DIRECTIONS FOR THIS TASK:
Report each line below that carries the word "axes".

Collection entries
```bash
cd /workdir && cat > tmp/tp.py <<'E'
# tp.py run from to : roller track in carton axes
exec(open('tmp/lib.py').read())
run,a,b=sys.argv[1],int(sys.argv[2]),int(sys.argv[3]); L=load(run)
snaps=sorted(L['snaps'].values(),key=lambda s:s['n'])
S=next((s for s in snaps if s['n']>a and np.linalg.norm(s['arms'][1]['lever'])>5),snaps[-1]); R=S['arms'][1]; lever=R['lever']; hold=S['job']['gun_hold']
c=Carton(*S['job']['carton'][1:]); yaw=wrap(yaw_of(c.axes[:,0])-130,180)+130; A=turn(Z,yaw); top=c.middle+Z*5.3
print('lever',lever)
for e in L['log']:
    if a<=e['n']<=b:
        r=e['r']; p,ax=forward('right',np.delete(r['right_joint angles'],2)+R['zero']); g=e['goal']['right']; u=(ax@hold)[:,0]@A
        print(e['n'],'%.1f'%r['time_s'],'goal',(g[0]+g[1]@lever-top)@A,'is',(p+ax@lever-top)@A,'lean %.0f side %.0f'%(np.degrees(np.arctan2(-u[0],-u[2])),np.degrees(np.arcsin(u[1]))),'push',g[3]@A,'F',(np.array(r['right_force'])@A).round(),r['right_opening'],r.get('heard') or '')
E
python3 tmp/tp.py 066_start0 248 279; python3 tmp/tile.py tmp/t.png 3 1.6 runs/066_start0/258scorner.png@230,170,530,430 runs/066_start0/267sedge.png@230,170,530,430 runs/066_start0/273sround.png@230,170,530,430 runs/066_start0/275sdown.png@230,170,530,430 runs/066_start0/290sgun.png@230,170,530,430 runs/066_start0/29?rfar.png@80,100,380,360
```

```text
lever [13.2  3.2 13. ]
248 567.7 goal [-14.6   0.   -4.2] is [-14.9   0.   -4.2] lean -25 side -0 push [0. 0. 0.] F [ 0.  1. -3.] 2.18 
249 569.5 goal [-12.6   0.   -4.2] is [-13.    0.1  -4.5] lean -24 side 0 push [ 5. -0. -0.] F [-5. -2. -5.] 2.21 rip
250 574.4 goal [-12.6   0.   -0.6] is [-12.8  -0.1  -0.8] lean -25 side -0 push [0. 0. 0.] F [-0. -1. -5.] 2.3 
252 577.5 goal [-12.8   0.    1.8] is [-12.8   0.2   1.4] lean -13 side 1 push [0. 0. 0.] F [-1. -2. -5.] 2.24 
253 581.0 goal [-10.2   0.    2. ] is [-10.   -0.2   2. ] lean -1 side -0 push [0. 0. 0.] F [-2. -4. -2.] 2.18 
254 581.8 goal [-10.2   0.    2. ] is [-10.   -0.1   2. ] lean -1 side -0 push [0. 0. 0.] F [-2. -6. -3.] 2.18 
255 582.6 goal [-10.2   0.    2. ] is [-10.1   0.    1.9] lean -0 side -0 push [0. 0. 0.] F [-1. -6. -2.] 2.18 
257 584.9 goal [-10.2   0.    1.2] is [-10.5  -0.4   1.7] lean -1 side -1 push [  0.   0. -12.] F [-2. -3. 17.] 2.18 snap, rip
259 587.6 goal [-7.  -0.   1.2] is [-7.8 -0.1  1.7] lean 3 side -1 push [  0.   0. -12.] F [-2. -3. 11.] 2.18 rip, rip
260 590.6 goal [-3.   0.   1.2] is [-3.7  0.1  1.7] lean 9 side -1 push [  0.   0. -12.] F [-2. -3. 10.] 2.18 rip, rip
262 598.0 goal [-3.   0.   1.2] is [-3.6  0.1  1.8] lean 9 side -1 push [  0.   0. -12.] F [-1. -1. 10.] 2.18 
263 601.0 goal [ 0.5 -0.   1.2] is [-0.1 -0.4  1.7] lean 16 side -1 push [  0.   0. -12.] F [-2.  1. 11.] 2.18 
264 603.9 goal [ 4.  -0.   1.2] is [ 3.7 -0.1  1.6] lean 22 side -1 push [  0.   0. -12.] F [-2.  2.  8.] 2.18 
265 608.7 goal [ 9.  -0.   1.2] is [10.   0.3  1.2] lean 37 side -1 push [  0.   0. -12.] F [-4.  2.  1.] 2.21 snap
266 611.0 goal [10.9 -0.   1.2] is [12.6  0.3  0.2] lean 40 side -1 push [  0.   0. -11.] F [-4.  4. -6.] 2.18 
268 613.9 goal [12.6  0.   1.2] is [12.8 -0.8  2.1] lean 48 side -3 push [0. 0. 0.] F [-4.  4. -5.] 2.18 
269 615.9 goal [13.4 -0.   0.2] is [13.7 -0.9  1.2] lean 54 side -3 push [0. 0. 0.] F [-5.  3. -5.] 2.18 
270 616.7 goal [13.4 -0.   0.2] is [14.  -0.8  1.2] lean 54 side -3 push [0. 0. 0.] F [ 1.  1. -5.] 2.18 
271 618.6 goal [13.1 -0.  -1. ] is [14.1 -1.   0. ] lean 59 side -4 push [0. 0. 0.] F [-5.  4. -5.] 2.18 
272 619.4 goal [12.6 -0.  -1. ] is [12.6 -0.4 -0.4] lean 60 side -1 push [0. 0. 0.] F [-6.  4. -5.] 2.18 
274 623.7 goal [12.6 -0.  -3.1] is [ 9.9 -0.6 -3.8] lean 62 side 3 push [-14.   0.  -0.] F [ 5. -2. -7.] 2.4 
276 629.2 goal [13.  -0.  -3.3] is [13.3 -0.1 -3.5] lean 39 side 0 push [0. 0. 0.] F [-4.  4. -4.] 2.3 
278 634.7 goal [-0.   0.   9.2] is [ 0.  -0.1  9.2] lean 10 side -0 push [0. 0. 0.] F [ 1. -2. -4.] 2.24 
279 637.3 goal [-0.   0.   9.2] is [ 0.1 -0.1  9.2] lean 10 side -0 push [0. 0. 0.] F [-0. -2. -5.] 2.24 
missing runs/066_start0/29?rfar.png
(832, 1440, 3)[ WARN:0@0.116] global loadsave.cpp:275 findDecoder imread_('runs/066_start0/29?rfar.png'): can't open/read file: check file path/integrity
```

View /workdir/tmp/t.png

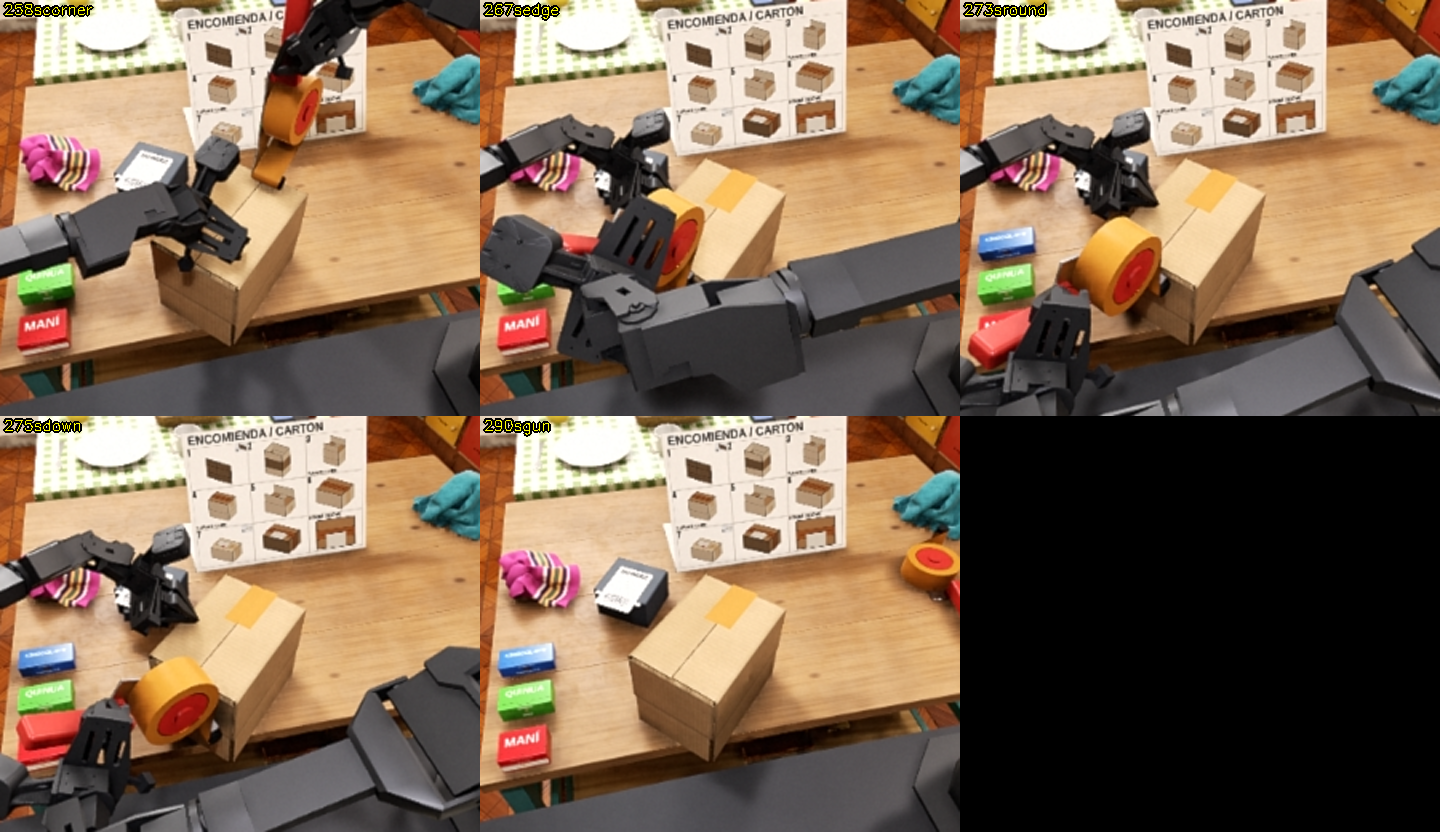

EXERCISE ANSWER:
# tp.py run from to : roller track in carton axes
c=Carton(*S['job']['carton'][1:]); yaw=wrap(yaw_of(c.axes[:,0])-130,180)+130; A=turn(Z,yaw); top=c.middle+Z*5.3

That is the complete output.